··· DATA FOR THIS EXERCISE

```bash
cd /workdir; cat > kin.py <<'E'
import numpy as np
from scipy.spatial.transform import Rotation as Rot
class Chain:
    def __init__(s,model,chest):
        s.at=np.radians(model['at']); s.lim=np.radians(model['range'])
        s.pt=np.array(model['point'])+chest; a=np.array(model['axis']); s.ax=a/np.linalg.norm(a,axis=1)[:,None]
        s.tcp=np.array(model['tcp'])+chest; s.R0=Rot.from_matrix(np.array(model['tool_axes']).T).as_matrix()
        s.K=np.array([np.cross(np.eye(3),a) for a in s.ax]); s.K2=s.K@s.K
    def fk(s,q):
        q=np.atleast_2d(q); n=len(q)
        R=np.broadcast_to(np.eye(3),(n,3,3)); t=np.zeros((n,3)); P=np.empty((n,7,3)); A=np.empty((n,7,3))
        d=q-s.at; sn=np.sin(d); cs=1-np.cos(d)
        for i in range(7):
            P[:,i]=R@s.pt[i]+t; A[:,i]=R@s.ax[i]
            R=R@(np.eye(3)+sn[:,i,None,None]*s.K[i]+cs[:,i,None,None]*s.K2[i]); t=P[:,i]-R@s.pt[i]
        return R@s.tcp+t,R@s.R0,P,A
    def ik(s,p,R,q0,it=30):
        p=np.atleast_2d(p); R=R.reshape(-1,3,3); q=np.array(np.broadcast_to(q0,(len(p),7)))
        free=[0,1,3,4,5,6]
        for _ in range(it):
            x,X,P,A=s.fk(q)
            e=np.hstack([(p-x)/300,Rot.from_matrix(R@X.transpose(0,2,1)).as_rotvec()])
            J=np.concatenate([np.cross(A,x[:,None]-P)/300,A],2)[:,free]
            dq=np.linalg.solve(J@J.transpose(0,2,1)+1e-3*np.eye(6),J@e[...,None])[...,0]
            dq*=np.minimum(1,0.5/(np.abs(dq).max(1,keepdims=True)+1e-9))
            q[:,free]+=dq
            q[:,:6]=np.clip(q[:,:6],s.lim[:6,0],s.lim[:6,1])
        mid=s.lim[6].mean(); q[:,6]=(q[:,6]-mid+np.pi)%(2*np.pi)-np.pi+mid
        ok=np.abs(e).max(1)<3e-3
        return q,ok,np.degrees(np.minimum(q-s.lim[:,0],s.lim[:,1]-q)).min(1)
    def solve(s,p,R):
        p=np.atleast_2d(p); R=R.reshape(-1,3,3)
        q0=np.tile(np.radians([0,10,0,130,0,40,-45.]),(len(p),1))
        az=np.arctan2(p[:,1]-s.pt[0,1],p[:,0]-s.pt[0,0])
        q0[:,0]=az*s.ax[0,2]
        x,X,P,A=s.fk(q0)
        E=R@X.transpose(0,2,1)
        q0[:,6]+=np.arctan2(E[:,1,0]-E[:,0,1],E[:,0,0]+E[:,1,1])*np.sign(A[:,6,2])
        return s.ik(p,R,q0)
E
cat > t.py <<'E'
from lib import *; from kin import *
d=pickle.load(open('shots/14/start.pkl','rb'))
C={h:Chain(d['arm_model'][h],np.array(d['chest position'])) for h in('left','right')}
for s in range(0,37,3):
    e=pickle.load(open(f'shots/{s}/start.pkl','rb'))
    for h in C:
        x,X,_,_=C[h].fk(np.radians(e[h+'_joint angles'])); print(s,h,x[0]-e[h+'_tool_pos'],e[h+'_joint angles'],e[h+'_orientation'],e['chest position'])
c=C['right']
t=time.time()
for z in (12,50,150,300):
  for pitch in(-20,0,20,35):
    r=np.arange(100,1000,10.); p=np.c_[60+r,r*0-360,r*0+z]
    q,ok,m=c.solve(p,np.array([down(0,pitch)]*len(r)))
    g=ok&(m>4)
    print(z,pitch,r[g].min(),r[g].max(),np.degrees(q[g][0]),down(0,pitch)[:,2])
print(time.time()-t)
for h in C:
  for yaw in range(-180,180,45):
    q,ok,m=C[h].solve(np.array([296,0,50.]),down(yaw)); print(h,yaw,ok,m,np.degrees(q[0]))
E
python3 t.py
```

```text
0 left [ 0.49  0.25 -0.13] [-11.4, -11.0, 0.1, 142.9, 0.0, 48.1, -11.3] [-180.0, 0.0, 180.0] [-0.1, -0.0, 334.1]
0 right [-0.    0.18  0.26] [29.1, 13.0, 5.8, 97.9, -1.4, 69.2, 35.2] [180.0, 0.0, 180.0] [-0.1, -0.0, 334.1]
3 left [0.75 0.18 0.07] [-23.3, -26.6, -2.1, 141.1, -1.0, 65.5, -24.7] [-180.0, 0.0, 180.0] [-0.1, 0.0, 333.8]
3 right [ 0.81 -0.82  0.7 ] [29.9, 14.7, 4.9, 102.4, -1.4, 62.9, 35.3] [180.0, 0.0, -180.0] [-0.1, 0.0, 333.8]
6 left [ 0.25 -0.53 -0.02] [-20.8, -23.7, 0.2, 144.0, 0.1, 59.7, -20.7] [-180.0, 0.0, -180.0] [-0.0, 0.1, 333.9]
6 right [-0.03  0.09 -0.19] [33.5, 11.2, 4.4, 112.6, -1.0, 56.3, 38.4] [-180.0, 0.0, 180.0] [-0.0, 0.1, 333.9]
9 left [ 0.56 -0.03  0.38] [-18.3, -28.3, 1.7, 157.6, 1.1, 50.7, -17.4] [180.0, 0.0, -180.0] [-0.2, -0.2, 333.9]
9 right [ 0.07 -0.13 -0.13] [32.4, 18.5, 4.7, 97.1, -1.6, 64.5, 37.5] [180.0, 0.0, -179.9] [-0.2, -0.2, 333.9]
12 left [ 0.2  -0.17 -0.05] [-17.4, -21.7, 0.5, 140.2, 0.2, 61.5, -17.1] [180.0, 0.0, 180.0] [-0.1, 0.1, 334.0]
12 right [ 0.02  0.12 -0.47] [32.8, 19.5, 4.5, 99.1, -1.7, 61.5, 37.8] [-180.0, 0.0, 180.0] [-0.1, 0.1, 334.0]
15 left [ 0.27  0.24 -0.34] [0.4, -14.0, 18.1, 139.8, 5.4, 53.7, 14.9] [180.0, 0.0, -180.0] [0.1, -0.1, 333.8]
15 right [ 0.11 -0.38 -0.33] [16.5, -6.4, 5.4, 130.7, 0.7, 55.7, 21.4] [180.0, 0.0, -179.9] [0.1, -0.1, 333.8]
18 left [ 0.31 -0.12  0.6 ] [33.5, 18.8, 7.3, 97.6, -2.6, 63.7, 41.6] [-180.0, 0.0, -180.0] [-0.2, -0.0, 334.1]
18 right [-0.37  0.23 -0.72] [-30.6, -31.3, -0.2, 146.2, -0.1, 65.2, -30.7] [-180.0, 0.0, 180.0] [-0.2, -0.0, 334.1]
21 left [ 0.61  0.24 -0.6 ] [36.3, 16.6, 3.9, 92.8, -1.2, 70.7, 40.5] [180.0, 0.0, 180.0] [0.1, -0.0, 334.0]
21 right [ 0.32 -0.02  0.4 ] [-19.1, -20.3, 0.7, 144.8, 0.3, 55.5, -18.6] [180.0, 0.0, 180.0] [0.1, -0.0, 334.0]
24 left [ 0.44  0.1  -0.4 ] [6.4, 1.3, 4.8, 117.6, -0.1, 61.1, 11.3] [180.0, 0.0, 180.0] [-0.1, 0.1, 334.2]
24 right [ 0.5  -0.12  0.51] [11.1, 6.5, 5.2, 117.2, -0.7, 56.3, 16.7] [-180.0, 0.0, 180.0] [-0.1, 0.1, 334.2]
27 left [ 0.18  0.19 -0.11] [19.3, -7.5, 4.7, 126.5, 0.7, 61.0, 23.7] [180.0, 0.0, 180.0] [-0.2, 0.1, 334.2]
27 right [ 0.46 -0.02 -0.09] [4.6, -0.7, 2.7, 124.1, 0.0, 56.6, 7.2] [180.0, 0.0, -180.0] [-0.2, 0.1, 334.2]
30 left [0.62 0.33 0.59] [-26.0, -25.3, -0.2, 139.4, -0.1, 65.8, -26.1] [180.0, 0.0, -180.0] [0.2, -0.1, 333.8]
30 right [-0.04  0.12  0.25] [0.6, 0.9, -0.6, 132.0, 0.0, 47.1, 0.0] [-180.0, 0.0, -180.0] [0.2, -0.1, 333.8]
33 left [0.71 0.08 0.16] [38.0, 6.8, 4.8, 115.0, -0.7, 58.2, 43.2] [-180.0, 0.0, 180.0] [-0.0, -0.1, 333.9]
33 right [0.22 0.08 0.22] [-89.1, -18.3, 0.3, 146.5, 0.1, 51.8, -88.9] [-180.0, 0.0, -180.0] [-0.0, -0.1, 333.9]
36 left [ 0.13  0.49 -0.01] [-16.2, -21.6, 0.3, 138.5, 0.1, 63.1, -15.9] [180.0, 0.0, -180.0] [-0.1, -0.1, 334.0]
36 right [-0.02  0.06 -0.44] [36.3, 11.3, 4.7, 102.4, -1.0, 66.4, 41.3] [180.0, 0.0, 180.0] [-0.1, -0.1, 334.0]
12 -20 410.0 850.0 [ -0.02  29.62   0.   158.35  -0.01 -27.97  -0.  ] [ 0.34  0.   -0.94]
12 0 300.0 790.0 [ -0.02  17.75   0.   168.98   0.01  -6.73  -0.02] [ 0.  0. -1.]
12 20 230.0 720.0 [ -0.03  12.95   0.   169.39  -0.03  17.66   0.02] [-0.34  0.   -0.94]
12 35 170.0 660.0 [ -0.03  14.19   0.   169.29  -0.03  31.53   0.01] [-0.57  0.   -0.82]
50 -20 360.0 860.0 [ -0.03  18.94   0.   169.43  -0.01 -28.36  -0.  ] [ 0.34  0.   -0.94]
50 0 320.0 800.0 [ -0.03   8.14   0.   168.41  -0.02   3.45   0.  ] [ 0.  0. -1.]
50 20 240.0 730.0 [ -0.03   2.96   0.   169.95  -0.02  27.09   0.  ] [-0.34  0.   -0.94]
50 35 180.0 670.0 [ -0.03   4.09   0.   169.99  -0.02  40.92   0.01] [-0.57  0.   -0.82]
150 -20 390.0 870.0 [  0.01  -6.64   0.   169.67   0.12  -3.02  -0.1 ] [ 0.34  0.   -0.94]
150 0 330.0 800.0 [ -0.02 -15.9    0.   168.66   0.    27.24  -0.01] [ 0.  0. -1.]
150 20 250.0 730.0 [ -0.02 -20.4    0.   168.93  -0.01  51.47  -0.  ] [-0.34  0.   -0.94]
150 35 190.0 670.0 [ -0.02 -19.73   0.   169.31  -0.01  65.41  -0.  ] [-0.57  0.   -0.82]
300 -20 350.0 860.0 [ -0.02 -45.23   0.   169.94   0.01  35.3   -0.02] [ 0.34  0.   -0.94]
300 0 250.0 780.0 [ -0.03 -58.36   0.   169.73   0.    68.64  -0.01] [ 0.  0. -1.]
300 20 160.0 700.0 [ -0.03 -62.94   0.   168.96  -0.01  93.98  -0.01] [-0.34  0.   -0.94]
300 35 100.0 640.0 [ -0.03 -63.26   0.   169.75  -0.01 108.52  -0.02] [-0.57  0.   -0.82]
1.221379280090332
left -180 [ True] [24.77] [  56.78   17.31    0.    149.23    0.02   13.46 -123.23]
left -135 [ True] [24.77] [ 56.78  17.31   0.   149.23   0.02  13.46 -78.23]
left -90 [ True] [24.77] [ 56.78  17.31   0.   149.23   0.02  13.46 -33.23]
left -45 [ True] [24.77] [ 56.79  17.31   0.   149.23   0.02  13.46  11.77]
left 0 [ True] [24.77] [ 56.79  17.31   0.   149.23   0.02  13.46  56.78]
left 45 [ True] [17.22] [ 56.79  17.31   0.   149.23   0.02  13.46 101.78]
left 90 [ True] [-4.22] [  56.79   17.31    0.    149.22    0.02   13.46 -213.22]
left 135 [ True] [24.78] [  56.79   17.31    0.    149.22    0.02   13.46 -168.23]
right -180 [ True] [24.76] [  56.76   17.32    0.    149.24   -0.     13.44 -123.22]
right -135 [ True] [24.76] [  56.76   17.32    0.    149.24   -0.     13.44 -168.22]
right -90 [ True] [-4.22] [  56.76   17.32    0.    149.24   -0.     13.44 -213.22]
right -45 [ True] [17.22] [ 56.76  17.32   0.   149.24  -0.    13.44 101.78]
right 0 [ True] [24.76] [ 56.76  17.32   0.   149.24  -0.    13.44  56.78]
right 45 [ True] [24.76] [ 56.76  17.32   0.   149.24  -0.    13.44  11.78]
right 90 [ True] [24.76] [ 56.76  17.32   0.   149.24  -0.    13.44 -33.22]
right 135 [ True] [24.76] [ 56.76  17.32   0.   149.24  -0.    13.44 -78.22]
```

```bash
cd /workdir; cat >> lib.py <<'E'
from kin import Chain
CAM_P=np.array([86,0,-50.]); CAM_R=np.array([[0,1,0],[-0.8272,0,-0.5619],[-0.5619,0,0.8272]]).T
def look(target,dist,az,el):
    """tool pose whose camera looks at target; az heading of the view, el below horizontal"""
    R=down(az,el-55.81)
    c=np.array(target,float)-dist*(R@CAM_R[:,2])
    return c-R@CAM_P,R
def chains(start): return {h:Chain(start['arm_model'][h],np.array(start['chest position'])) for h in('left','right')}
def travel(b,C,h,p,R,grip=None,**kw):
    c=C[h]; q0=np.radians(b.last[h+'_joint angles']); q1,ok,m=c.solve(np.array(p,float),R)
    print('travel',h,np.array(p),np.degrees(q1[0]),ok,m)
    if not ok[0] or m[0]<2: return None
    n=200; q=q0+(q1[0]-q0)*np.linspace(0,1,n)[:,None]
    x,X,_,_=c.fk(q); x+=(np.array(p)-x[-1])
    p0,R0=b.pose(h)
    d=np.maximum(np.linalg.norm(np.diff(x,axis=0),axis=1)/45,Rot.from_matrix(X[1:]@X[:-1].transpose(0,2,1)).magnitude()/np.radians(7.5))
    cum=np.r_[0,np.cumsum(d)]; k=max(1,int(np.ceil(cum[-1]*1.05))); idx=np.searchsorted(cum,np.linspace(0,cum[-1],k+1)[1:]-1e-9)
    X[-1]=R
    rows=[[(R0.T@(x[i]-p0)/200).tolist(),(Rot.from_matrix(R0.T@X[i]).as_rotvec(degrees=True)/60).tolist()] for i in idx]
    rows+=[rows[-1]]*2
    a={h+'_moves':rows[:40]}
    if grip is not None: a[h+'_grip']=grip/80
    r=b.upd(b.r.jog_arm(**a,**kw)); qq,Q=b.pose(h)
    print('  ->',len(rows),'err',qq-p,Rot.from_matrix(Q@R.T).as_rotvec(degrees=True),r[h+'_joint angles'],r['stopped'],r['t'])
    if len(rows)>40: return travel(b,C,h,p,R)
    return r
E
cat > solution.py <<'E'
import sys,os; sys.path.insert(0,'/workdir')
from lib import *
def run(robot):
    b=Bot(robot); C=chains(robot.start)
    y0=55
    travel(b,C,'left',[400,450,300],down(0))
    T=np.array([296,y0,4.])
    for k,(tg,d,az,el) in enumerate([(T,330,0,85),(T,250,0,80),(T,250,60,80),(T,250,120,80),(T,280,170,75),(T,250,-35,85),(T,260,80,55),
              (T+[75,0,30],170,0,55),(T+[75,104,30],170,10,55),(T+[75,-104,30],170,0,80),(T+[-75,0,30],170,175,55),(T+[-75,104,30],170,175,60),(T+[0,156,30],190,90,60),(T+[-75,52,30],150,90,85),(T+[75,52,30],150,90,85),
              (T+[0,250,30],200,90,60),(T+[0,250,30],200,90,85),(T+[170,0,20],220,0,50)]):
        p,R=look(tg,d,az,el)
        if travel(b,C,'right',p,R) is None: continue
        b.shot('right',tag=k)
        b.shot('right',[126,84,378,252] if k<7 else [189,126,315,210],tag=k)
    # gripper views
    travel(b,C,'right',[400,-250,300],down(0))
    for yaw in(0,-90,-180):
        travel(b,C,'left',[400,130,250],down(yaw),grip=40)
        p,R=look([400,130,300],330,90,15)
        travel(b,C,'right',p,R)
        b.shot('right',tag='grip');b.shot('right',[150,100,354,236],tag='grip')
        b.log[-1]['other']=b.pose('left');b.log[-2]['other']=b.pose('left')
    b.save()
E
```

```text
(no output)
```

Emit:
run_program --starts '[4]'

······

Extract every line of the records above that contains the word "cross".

        s.K=np.array([np.cross(np.eye(3),a) for a in s.ax]); s.K2=s.K@s.K
            J=np.concatenate([np.cross(A,x[:,None]-P)/300,A],2)[:,free]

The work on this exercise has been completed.